Ее крик двумя минутами позже услышал в кухне каждый. Анвин обнаружили упавшей на небольшой ящик-кровать, в котором она спала в своей клетушке под кухней. Крови натекло так много, что она просочилась сквозь одеяло, простыни и матрас на тростниковые циновки, покрывавшие каменный пол. Последний раз ее видели и слышали, когда она спускалась по лестнице от вдовьего очага и останавливалась, чтобы сказать Гату Мэрдоку, что хотела бы встретиться с ним в кладовой через четверть часа - надо было потолковать о последней партии солода, который они собирались перегонять.

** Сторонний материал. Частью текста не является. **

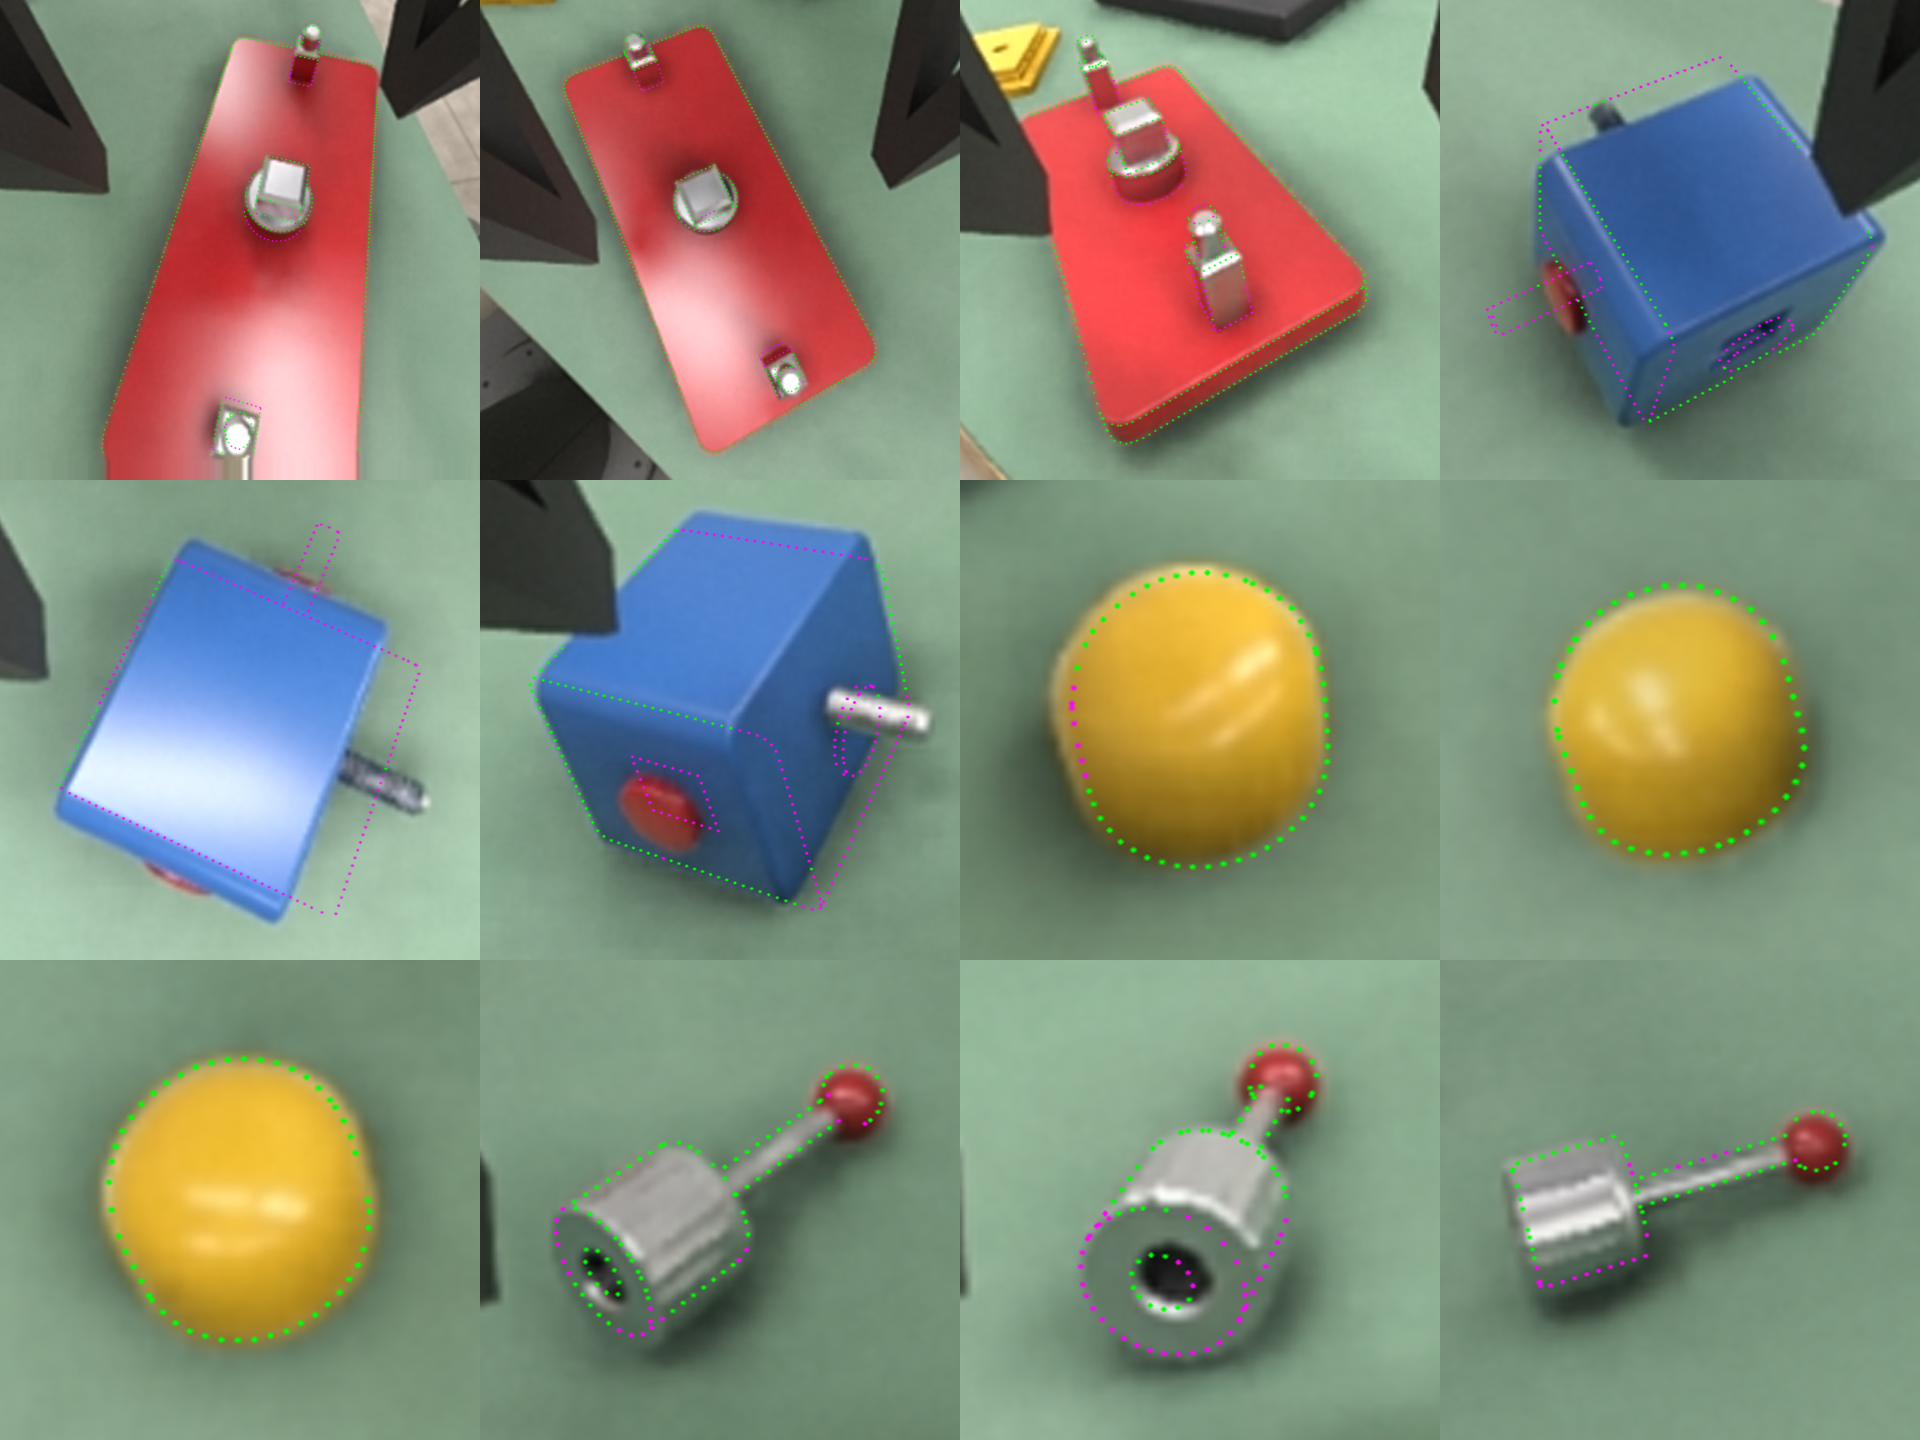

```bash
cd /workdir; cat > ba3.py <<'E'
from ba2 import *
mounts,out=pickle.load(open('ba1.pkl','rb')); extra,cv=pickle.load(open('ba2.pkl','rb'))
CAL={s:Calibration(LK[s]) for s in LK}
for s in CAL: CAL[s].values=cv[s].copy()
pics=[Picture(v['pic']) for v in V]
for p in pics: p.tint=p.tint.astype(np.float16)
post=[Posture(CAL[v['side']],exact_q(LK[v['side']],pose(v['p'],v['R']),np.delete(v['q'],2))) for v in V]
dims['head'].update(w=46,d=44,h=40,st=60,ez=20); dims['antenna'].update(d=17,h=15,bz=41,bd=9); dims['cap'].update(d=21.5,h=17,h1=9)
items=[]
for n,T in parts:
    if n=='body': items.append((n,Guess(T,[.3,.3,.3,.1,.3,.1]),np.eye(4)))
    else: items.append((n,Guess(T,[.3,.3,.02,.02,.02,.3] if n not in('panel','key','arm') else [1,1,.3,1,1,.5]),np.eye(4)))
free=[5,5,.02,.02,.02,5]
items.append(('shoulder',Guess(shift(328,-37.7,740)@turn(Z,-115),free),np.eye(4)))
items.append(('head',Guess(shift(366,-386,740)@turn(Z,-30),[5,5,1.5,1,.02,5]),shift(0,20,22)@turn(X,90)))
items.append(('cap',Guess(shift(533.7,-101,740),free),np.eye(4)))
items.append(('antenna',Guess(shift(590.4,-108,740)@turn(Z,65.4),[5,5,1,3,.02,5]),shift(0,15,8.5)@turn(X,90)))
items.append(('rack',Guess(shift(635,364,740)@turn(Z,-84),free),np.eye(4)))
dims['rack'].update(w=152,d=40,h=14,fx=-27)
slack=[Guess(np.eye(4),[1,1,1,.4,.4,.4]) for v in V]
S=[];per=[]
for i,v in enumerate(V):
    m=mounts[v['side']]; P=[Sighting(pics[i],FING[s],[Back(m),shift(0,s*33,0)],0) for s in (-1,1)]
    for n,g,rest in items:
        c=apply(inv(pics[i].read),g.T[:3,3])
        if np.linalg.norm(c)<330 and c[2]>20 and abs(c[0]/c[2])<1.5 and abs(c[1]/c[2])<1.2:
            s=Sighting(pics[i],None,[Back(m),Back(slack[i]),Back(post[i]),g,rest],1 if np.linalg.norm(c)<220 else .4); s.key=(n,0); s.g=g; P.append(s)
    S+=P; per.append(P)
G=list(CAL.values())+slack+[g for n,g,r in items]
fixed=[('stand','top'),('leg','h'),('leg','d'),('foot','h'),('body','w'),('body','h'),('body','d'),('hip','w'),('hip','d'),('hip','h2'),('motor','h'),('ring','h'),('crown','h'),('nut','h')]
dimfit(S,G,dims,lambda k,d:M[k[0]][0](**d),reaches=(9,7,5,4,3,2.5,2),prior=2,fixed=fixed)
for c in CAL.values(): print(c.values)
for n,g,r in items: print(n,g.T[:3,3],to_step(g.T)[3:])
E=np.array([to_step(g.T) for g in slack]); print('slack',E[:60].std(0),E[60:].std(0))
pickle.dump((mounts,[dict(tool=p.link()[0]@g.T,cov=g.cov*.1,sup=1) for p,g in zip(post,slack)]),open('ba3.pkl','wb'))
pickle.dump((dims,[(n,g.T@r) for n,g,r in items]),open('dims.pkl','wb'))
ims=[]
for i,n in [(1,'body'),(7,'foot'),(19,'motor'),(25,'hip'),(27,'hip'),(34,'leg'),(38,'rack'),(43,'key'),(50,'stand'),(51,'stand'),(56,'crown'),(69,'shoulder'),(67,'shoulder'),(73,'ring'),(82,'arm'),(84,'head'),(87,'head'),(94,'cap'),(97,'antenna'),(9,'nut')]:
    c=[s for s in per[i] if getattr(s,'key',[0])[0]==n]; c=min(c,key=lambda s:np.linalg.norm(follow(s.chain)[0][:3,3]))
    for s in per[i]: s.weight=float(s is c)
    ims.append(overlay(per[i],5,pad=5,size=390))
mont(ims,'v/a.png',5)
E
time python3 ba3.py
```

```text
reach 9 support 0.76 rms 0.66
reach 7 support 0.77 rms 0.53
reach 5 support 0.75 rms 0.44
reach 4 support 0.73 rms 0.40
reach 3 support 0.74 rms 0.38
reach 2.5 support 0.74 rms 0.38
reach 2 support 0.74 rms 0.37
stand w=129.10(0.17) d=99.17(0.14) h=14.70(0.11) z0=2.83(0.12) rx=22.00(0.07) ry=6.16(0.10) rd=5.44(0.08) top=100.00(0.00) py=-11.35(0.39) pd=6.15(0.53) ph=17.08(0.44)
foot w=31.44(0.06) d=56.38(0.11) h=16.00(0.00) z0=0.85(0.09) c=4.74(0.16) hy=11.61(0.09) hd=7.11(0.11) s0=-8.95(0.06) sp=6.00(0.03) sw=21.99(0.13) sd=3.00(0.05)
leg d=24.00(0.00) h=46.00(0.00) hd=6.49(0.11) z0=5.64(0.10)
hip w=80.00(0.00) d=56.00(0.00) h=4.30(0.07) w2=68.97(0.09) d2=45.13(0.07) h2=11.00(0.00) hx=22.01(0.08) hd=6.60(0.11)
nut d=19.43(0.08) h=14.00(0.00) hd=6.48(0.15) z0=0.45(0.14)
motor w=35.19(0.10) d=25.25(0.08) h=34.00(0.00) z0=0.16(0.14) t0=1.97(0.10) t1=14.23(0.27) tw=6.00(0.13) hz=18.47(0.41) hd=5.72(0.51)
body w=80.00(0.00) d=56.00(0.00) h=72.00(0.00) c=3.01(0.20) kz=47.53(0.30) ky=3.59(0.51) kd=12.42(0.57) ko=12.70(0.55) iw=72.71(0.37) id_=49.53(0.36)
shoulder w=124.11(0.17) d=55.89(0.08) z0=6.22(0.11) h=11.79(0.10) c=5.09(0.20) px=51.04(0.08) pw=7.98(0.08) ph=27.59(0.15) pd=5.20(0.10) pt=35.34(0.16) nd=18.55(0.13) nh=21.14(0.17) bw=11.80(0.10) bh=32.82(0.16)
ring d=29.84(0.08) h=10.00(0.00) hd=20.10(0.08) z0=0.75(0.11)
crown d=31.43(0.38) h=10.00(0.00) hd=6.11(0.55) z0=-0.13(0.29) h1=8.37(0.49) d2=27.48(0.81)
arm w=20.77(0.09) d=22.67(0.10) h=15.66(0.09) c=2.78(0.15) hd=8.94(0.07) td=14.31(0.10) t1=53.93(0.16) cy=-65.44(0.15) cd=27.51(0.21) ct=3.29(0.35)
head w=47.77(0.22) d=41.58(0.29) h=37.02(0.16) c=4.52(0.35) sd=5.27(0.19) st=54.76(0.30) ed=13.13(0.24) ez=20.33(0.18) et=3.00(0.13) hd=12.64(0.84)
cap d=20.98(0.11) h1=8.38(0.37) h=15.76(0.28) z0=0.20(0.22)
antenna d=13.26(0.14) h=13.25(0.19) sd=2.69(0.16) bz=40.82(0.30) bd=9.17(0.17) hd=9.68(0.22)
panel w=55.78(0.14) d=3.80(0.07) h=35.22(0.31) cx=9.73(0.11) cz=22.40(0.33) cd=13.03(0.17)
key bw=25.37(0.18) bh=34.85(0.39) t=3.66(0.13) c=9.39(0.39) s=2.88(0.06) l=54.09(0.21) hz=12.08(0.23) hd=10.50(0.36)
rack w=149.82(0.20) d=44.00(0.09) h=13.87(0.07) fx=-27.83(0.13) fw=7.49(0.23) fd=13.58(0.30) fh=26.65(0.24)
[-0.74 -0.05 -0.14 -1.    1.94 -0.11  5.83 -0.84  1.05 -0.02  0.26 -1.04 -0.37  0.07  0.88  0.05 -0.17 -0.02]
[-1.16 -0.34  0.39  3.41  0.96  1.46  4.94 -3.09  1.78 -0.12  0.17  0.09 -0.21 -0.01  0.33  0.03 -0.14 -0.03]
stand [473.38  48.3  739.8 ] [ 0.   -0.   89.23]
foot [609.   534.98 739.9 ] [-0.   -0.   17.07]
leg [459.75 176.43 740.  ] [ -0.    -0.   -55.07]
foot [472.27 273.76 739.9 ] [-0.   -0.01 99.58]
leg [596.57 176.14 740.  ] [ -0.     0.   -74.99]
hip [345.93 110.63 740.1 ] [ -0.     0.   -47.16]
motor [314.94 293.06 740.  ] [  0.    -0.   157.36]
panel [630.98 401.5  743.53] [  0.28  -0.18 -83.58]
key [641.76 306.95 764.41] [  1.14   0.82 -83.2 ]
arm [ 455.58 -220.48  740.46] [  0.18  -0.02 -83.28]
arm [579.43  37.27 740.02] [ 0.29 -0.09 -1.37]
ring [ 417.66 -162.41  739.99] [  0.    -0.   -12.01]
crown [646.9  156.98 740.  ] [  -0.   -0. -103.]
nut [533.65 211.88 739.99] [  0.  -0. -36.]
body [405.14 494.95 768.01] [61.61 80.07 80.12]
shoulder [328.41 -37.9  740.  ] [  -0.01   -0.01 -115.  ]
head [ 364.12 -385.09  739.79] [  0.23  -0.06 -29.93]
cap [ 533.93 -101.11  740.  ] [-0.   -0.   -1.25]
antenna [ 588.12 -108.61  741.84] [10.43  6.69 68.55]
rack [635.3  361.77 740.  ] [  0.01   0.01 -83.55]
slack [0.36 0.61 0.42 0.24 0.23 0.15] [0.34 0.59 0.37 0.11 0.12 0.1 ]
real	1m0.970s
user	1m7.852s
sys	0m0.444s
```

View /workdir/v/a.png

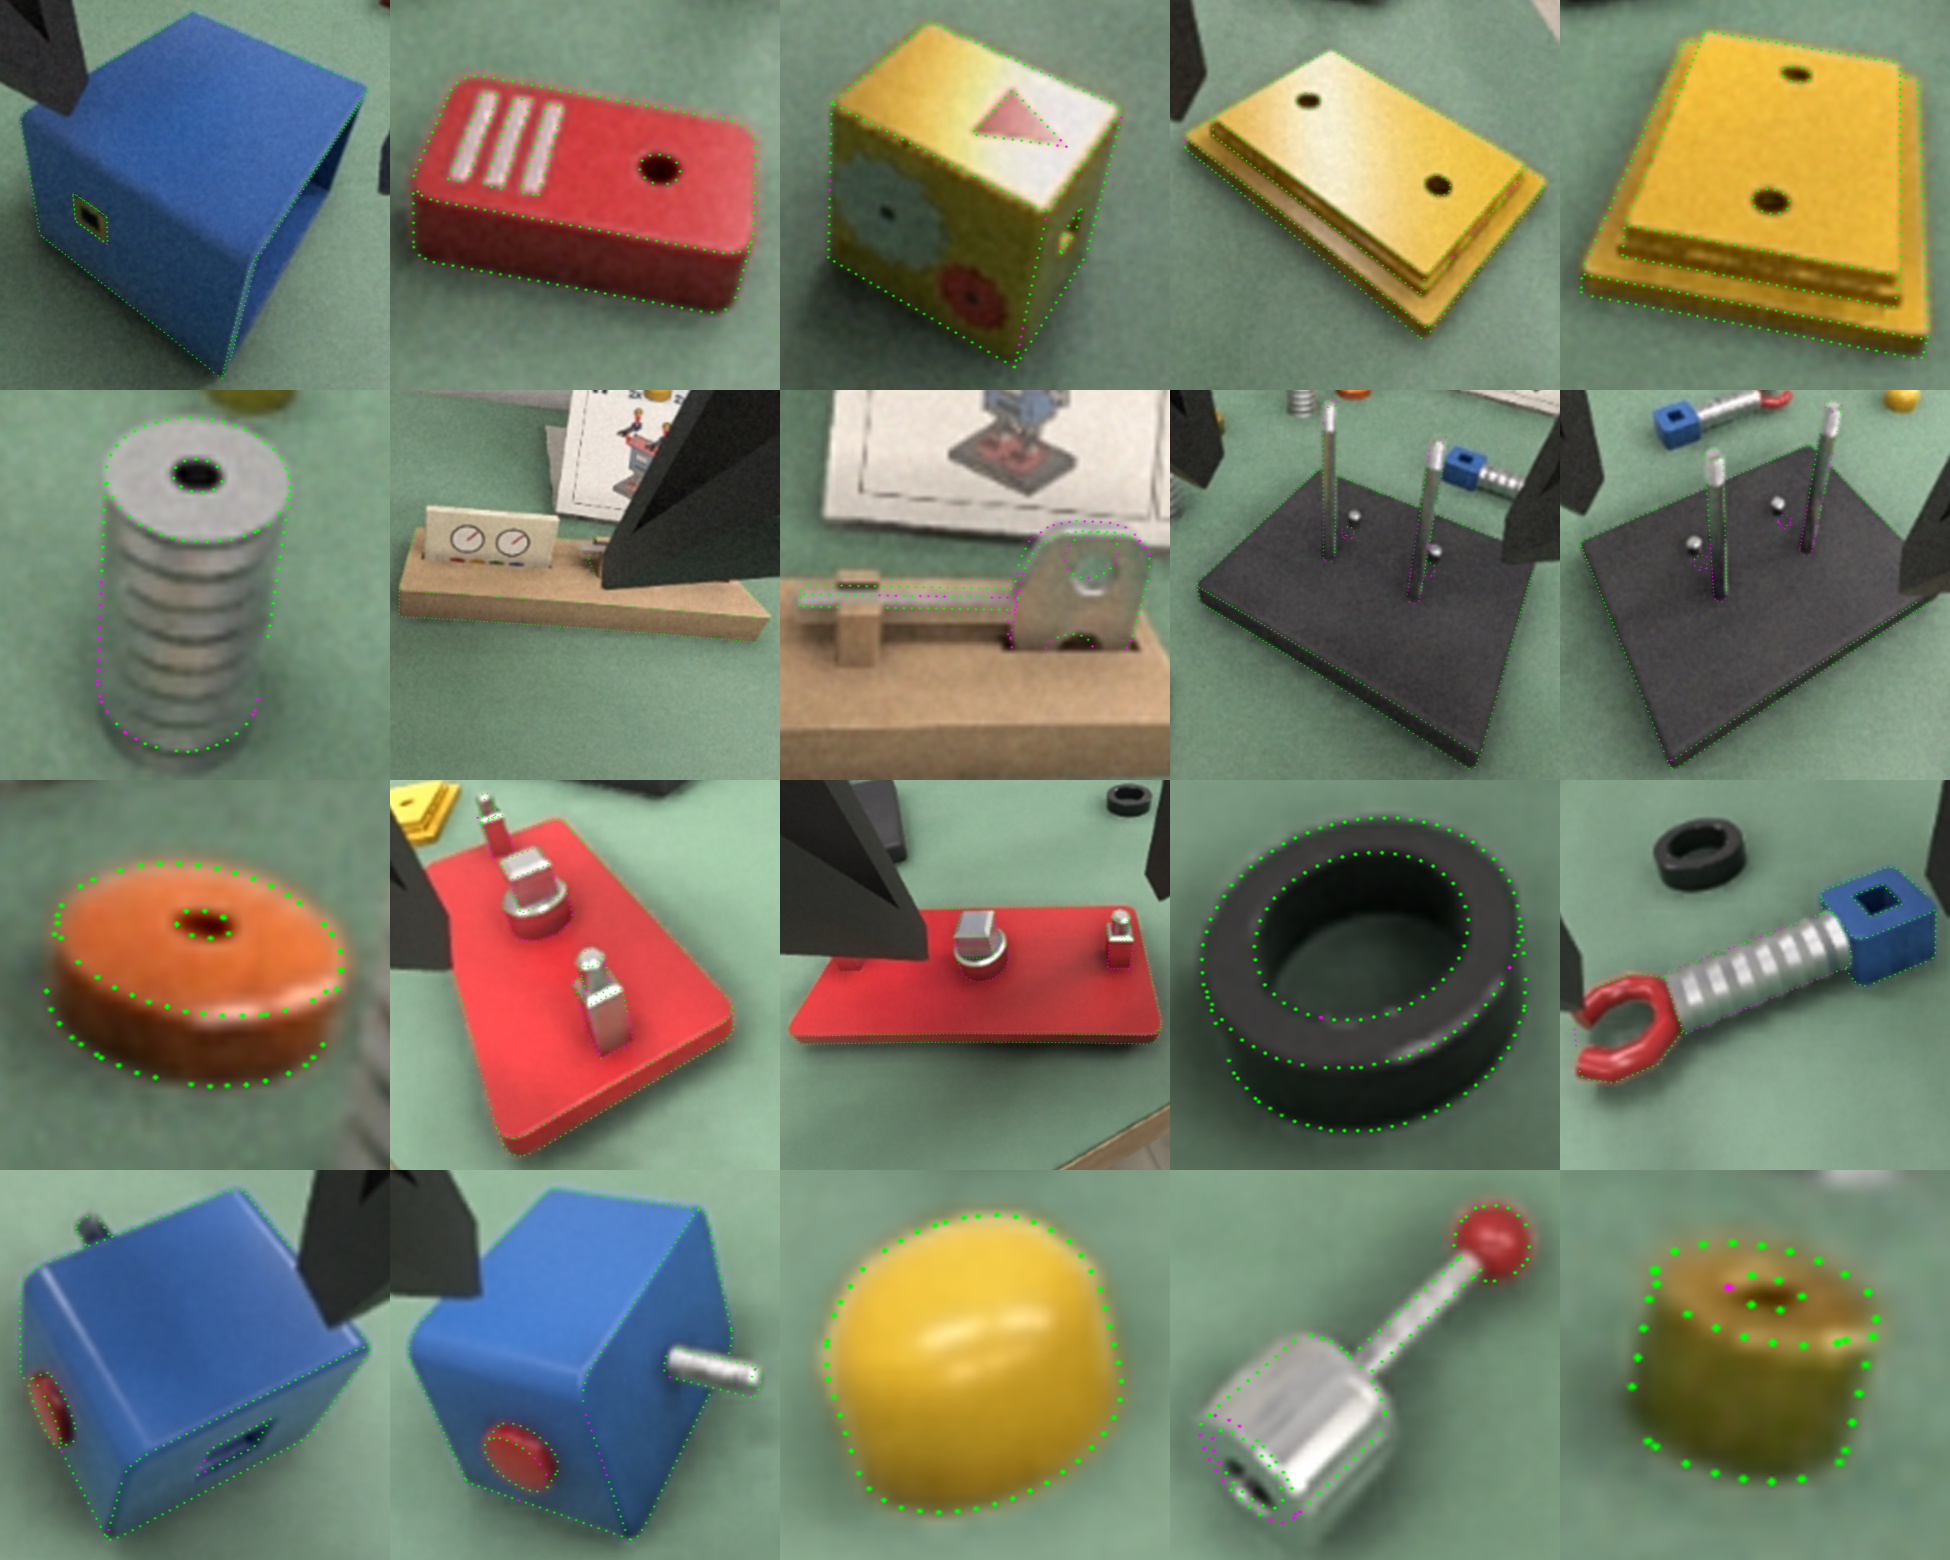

Видимо, Гат Мэрдок пришел в кладовую, испытывая все увеличивающееся раздражение от того, что его заставляют ждать, снял с легкого винца не одну пробу, а потом побрел в Большой Очаг перекинуться со старожилами в кости. Справедливости ради надо заметить, что позже он от этого был в ужасном расстройстве, рассказывая каждому, кто соглашался слушать, что Анвин была лучшей девушкой клана, и что он отдал бы свою единственную руку, лишь бы ее вернуть.